1. A black quartz etching solution, characterized in that, The black quartz etching solution comprises, by weight percentage: 1.5%~4% etchant; 5%~10% stabilizer; 0.1%~0.6% metal corrosion inhibitor; 0.1%~0.3% surfactant; 0.05%~0.1% defoamer; The remainder is water.

2. The black quartz etching solution as described in claim 1, characterized in that, The etchant is selected from any one or more of ammonium fluoride, ammonium bifluoride, and electronic-grade hydrofluoric acid.

3. The black quartz etching solution as described in claim 1, characterized in that, The stabilizer is selected from any one or more of nitric acid, sulfuric acid, aminosulfonic acid, citric acid, acetic acid, tartaric acid, salicylic acid, and tannic acid.

4. The black quartz etching solution as described in claim 1, characterized in that, The metal corrosion inhibitor is selected from any one or more of thiourea, methylbenzotriazole, and hydroxyethylidene diphosphonic acid.

5. The black quartz etching solution as described in claim 1, characterized in that, The surfactant is selected from any one or more of BYK-346, polyethylene glycol, and cocamidopropyl betaine.

6. The black quartz etching solution as described in claim 1, characterized in that, The defoamer is isopropanol and / or silicone defoamer.

7. The application of the black quartz etching solution according to any one of claims 1 to 6, characterized in that, The application includes using the black quartz etching solution for cleaning black quartz materials.

8. A high-purity cleaning method for black quartz material, characterized in that, Includes the following steps: S1. Degreasing treatment: Ultrasonic degreasing treatment of black quartz material is performed using degreasing solution; S2, Snowflake Cleaning: Carbon dioxide snowflake cleaning is performed on the degreased black quartz material; S3. Etching treatment: Etching the black quartz material after snowflake cleaning using the black quartz etching solution described in any one of claims 1 to 6; S4. Impurity Removal: The etched black quartz material is treated sequentially with SC1 and dilute nitric acid.
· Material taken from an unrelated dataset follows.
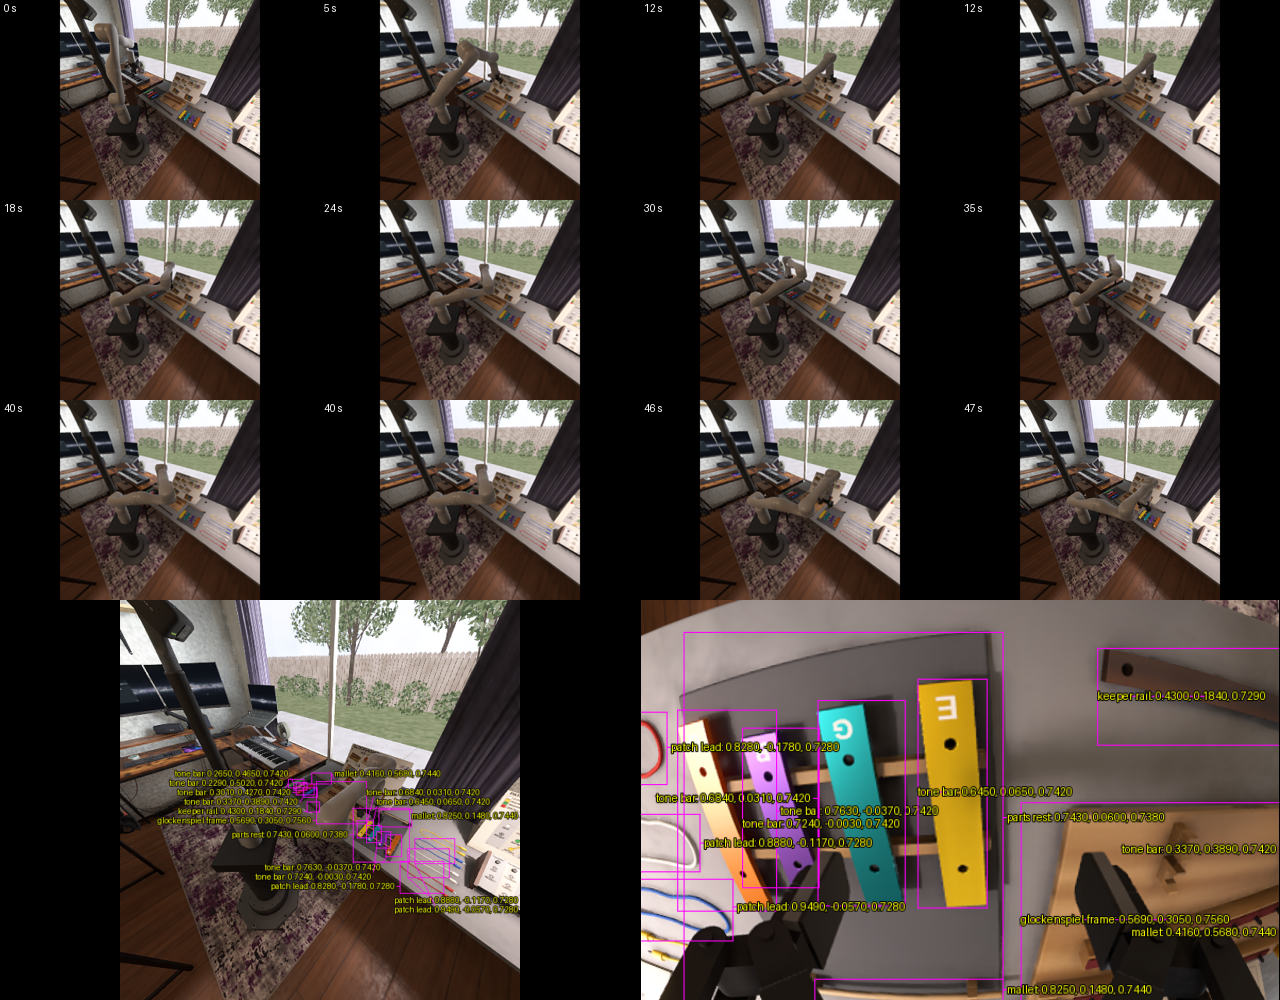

S5. Pure water cleaning: Use pure water to clean the black quartz material after impurity removal to obtain high-purity black quartz material.

9. The high-cleanliness cleaning method for black quartz material as described in claim 8, characterized in that, In step S4, by volume, SC1 comprises 1 part of 25%~28% ammonia water, 1 part of 30%~35% hydrogen peroxide solution, and 4 parts of water.

10. The high-cleanliness cleaning method for black quartz material as described in claim 8, characterized in that, In step S4, the concentration of the dilute nitric acid is 2%.